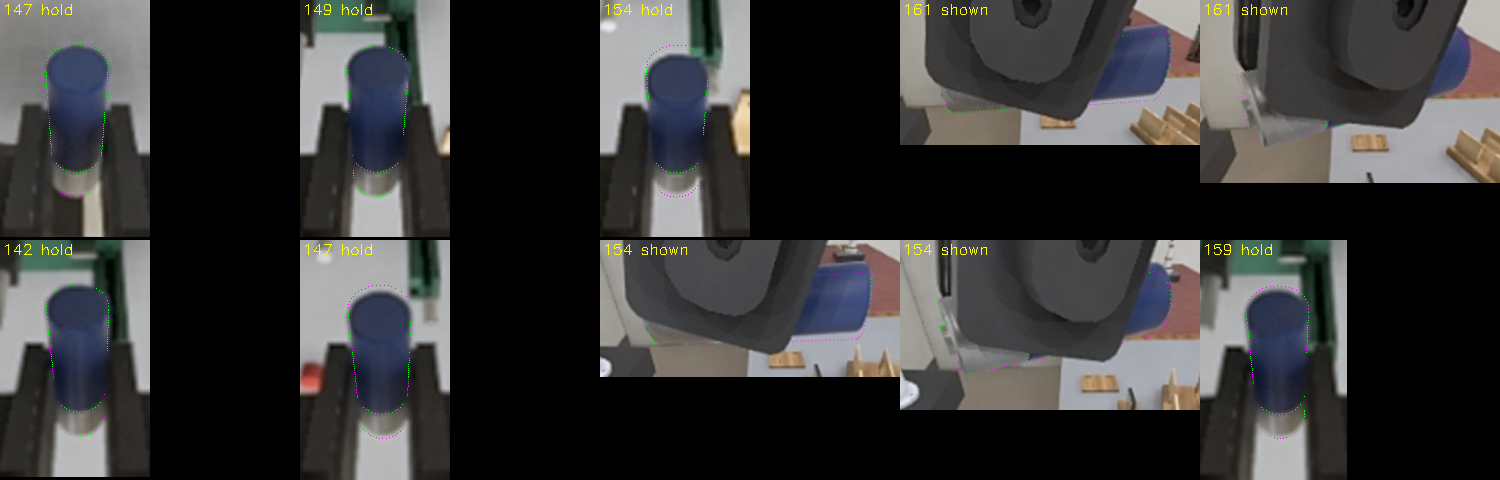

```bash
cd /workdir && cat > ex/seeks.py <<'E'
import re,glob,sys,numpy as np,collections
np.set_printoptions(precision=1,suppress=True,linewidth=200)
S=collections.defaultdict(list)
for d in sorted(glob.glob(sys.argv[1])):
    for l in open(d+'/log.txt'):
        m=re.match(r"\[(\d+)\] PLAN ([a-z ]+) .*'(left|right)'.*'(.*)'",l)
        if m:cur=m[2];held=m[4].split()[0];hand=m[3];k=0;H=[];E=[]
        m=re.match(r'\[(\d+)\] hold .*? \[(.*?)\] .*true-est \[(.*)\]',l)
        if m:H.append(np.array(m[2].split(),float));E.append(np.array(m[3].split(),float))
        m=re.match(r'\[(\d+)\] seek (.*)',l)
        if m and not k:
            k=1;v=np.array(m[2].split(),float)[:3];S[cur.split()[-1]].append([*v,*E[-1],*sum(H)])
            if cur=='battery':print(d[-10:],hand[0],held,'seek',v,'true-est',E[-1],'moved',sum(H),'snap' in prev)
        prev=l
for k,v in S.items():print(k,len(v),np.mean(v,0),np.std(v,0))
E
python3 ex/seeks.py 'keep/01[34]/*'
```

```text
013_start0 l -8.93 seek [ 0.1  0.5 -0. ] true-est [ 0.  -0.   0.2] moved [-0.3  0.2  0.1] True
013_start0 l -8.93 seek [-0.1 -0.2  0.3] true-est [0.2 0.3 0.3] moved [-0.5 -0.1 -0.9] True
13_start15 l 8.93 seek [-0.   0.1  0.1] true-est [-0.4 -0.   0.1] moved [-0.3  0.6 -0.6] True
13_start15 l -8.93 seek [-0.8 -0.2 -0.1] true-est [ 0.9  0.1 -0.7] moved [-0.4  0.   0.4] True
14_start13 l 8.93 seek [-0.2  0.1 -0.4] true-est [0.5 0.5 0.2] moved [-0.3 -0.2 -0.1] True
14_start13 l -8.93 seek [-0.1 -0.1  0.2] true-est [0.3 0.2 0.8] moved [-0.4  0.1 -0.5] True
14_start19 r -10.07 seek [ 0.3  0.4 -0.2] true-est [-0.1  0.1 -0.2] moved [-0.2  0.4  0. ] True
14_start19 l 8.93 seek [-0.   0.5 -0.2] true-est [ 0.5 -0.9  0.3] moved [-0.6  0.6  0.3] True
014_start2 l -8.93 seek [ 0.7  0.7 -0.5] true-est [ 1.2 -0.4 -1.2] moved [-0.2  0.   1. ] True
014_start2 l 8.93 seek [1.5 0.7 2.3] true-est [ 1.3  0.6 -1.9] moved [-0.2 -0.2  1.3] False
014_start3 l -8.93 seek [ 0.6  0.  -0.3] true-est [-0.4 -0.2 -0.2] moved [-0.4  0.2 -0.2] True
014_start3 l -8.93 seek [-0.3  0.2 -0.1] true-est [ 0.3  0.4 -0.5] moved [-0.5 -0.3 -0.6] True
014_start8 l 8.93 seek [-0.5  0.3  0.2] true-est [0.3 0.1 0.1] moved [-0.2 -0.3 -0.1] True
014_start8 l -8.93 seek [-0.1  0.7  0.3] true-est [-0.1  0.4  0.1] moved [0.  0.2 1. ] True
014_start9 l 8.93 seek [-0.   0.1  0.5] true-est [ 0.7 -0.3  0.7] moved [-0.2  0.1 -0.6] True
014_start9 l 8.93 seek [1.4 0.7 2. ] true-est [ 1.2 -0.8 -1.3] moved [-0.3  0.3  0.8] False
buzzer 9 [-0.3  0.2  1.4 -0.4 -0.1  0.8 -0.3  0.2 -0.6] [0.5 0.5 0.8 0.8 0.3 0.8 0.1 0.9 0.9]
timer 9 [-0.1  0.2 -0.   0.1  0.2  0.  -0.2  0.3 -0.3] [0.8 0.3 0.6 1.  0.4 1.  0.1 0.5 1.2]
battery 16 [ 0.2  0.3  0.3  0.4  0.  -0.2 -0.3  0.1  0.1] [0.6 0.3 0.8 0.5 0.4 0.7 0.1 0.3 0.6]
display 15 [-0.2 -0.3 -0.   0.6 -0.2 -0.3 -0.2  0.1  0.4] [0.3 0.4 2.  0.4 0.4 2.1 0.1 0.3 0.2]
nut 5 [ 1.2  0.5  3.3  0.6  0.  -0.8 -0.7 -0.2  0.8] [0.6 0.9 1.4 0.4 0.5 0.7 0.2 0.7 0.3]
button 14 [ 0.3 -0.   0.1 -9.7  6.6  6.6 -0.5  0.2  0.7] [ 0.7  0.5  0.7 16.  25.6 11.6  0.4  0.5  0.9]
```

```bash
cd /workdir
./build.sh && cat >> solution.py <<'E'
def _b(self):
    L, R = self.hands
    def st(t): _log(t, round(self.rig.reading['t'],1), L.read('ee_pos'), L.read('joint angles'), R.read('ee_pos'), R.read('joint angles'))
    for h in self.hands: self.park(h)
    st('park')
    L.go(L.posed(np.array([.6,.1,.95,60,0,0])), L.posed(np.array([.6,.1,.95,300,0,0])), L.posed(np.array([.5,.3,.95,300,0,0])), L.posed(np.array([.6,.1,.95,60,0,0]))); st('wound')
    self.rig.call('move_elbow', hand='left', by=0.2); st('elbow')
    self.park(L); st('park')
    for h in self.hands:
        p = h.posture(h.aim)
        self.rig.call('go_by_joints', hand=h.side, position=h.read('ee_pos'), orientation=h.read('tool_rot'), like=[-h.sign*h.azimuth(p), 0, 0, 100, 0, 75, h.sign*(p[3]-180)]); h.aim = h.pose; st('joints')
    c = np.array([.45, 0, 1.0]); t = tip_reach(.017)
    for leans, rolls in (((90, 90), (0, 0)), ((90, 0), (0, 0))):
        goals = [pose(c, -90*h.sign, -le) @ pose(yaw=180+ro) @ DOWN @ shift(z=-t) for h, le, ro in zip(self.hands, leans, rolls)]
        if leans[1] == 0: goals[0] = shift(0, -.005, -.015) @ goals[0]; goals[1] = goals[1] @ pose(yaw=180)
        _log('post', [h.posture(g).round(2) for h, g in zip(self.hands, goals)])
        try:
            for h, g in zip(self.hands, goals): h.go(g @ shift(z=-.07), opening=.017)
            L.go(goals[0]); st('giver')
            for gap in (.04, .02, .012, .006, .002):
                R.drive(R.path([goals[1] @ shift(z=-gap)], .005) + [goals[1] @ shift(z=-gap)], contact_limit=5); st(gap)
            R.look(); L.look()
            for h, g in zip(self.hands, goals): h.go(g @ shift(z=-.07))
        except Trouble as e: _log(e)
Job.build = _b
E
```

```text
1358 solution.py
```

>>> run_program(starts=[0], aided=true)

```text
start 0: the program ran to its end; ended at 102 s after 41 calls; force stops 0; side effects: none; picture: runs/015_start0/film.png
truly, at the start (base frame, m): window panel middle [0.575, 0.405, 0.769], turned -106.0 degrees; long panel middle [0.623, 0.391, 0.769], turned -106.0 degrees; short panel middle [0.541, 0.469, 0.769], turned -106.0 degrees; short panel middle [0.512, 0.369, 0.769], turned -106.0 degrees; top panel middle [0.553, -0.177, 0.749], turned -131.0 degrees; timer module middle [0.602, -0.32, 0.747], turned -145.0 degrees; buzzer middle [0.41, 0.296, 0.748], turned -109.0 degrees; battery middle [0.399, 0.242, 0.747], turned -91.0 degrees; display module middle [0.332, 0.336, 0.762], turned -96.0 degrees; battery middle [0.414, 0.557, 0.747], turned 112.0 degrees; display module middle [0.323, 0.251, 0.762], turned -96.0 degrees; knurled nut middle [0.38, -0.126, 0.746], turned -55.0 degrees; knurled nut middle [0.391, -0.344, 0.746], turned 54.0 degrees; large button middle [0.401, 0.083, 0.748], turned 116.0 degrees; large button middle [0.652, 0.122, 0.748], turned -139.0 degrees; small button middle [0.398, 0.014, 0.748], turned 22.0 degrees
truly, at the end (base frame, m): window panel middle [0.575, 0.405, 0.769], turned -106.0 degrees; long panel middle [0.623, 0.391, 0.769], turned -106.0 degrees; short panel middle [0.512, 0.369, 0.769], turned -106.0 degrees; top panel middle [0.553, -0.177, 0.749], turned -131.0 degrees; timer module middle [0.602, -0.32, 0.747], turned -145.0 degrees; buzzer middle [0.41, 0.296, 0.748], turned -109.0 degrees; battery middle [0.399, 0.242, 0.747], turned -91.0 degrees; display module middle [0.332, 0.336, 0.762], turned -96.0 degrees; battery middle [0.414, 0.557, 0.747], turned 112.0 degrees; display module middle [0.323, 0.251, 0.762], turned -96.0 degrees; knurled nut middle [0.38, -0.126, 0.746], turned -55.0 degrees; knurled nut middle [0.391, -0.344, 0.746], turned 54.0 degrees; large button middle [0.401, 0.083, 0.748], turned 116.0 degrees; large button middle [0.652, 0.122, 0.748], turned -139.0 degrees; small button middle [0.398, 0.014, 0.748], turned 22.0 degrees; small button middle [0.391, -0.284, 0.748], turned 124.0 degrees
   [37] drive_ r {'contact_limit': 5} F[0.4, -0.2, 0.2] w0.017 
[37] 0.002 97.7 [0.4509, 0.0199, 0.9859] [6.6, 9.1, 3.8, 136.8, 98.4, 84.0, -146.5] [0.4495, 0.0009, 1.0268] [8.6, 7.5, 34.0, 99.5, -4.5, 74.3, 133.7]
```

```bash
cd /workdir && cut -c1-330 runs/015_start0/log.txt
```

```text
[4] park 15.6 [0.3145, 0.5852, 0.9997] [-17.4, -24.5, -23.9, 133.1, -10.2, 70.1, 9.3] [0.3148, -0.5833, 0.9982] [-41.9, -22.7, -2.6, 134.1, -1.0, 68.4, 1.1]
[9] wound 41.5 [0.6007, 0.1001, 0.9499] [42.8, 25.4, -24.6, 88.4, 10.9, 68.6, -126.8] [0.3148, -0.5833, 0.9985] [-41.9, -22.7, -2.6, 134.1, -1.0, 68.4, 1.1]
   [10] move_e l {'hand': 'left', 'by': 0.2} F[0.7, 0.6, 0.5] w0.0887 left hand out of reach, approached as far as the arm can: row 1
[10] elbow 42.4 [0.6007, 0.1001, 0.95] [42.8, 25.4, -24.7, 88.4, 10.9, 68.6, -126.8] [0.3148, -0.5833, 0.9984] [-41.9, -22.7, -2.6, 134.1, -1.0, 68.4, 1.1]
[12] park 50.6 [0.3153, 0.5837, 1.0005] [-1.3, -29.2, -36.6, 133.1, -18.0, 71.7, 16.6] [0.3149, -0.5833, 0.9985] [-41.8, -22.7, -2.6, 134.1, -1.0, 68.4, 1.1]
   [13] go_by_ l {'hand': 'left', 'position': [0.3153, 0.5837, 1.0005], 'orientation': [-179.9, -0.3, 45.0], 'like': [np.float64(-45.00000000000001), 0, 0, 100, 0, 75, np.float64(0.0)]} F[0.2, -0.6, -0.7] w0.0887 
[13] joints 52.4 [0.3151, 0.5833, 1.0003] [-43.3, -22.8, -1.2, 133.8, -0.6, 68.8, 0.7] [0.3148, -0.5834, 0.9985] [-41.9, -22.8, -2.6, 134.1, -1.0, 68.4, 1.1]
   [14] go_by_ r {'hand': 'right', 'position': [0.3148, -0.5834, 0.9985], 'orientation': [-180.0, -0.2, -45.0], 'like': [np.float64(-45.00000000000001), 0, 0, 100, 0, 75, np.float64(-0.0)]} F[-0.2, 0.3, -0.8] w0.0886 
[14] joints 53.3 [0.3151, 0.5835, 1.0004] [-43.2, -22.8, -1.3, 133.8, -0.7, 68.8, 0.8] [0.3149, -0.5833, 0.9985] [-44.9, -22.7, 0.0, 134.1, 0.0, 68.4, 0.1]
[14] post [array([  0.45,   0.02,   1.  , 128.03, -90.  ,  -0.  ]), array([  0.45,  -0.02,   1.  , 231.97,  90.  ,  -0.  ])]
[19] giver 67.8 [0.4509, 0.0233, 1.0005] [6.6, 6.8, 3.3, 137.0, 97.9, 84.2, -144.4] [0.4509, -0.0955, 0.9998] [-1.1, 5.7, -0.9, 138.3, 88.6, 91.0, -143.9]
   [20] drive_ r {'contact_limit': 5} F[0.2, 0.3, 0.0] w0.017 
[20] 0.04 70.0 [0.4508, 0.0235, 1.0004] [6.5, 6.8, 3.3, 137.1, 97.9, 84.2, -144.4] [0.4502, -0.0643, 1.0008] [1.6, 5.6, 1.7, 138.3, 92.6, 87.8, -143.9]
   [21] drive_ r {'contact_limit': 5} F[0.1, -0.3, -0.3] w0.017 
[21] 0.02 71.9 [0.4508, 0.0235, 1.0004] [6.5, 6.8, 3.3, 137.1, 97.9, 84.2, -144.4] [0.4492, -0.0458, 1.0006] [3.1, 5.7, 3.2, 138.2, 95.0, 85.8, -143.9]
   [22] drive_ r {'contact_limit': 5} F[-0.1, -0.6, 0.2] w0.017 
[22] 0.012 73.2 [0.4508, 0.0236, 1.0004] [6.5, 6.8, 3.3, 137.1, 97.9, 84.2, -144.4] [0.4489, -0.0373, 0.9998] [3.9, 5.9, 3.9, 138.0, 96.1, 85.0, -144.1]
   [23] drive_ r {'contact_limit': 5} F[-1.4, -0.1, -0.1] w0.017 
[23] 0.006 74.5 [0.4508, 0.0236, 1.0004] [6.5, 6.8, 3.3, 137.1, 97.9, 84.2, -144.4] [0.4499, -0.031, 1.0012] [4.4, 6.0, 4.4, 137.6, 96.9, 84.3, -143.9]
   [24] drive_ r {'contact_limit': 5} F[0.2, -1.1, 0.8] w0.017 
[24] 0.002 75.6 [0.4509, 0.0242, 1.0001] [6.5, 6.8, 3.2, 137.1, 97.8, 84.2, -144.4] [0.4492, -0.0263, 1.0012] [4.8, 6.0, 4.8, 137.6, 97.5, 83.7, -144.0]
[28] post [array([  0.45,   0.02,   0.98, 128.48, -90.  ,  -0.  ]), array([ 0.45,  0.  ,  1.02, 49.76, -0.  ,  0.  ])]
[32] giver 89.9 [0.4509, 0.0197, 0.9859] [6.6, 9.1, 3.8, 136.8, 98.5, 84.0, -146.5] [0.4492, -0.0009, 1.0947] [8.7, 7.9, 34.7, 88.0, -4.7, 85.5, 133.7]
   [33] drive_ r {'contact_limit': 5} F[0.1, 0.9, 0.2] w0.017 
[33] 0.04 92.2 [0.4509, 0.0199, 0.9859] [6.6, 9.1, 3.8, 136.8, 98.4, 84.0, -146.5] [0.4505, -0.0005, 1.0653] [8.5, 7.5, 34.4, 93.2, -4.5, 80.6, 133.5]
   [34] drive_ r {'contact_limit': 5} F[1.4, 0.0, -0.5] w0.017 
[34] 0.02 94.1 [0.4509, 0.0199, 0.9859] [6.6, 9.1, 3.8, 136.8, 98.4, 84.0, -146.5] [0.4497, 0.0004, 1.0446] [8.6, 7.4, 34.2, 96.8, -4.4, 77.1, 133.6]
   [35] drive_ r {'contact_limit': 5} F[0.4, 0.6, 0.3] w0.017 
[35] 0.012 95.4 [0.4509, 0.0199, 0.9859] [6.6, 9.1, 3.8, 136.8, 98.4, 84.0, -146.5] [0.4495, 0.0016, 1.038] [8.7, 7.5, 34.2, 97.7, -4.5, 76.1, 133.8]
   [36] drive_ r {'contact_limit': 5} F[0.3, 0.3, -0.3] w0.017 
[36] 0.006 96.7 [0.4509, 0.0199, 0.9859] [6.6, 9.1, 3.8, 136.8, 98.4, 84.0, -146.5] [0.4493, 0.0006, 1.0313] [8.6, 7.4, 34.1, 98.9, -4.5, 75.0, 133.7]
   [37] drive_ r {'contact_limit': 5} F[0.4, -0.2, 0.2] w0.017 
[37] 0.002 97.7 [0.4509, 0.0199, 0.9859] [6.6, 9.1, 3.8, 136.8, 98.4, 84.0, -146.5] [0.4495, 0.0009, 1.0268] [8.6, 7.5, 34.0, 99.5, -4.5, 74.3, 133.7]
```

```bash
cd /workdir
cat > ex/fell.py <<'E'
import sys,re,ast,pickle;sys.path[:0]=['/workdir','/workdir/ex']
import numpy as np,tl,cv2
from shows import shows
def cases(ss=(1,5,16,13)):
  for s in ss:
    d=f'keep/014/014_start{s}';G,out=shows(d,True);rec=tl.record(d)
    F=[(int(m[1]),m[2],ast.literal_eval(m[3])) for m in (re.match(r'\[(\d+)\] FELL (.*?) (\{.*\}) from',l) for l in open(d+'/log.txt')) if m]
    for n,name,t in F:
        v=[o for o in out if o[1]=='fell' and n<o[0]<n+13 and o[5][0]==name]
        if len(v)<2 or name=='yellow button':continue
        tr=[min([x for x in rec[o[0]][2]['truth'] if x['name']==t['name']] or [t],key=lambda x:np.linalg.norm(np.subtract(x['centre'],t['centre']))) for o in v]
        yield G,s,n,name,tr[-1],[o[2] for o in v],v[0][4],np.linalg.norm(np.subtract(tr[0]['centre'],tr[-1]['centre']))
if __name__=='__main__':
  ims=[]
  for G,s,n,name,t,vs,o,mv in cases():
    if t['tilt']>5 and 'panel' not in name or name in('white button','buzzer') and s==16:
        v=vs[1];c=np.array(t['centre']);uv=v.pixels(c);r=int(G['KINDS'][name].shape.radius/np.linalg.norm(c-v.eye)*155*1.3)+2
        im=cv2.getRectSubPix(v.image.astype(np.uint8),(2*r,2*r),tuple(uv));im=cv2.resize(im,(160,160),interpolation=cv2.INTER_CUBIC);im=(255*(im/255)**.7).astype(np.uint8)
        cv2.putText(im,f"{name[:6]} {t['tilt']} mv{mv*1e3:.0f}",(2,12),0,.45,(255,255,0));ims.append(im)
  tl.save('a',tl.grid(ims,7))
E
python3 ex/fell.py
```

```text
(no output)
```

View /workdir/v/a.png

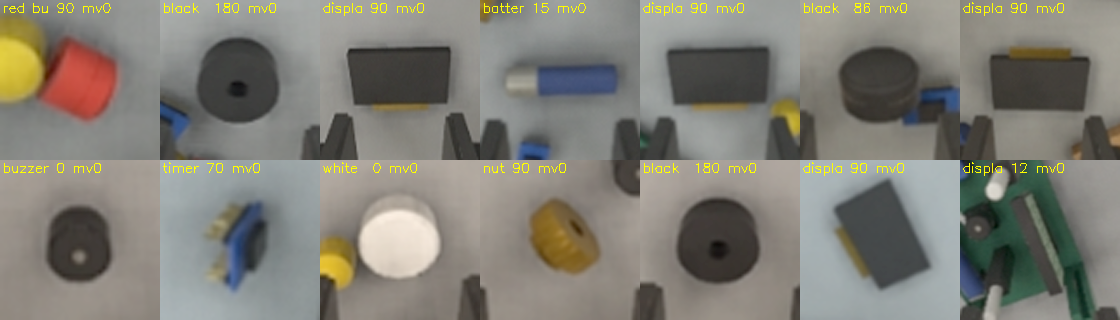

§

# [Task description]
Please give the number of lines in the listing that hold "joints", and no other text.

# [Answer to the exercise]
3